In October 2020, I filed a petition with the Faculty Senate’s Faculty Rights & Responsibilities Committee to have my case re-reviewed. Citing Penn State’s AC23 Promotion and Tenure Guidelines, and Penn State’s Administrative Guidelines covering AC 23 (bottom of p. 21), I argued that the College had violated provisions which required its P&T Committee to seek a reason-giving exchange with my Department Heads, whose recommendations differed from that of the College Committee. It was not my only argument, but it was the argument with the best chance of prompting a re-review of my dossier. In November 2020, the Faculty Senate Committee agreed in a written letter that I had a prima facie case and promised me an investigation and a report of their findings.

Six months after I filed my petition, in April 2021, the Vice-Provost for Faculty Affairs informed me that the Faculty Senate Committee had canceled its promised investigation after receiving an assurance from… wait for it… the Vice-Provost that the reason-giving consultation in question had in fact occurred. If that development strikes you as unremarkable, consider that the Vice-Provost was supposed to be the recipient of the investigation’s report, not its sole source of evidence in generating the report.

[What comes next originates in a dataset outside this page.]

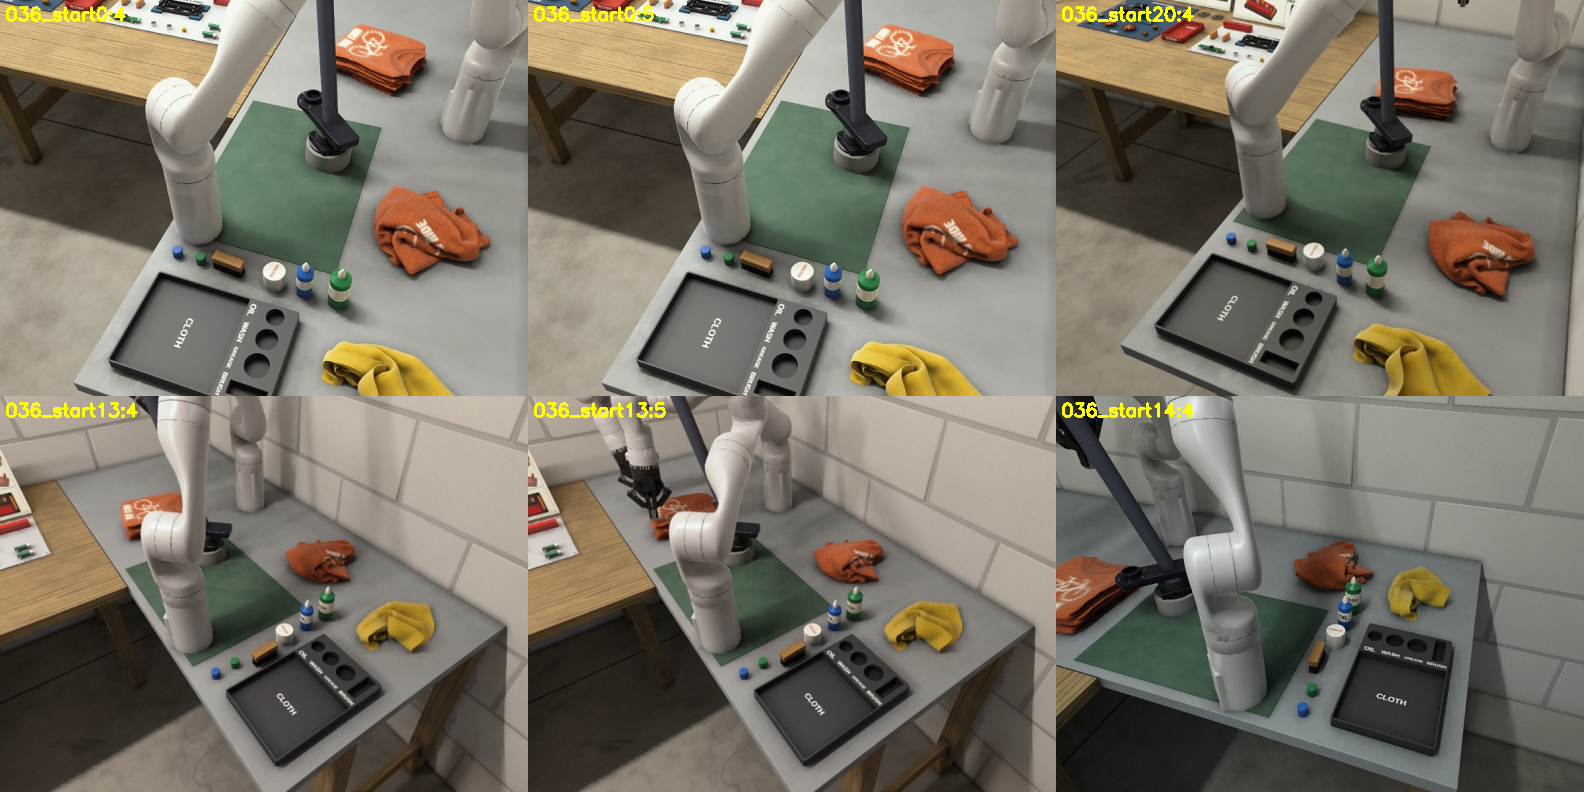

No one told me that my petition had been denied. Radio silence for six months. An inquiry to the Faculty Senate committee went unanswered for 48 hours before the Vice-Provost deigned to inform me that a flimsy email she gave to the Faculty Senate absolved that body of its obligation to check the absolute power of the Dean. Apparently these behind-the-scenes machinations did not merit the courtesy of a mere email to let me know my petition was dead on arrival. That’s when the lawyers got involved. It’s worth noting that in our letter to PSU, my attorney and I did NOT ask I simply be tenured; we merely demanded a re-review of my tenure dossier in ways that conformed to PSU’s own binding policies. They told us to buzz off. Rule had bent to power’s will.

When I heard about Nikole Hannah-Jones’s case last year, I recognized the broad pattern into which my case fit. Now, I by no means intend to liken myself to Hannah-Jones, but if her credentials for tenure can be questioned by the admins of a flagship research university, it’s fairly obvious what they can do to a relatively obscure Assistant Professor, especially one who studies race politics in the US, and one who openly advocates for labor reform in college sports at a university whose political economy is underwritten by the labor of Black athletes.

I am a sport scholar, and I’ll end by crediting a development in professional sports with inspiring the will I’d need to tell my story and share its key documents. Even if you don’t follow sports, you may have heard of Brian Flores, formerly the Head Coach of the Miami Dolphins. After he was fired, and while he was still on the job market, he filed a class-action lawsuit accusing the National Football League of racial discrimination. Even his supporters worried that the NFL’s reactionary recalcitrance would spell doom for the rest of his coaching career. But Flores’s purpose was to crack the institution open, to announce that he’d had enough, and to use the power of sunlight to bend the institution’s trajectory for those who would follow. I don’t have Brian Flores’s courage — he went public when he was still looking for a job, and I’ve already found one — but if he can expose the National Football League, I ought to be comfortable in sharing how secrecy, pettiness, and a shocking disregard for shared governance shape the administrative culture in the College of the Liberal Arts at Penn State.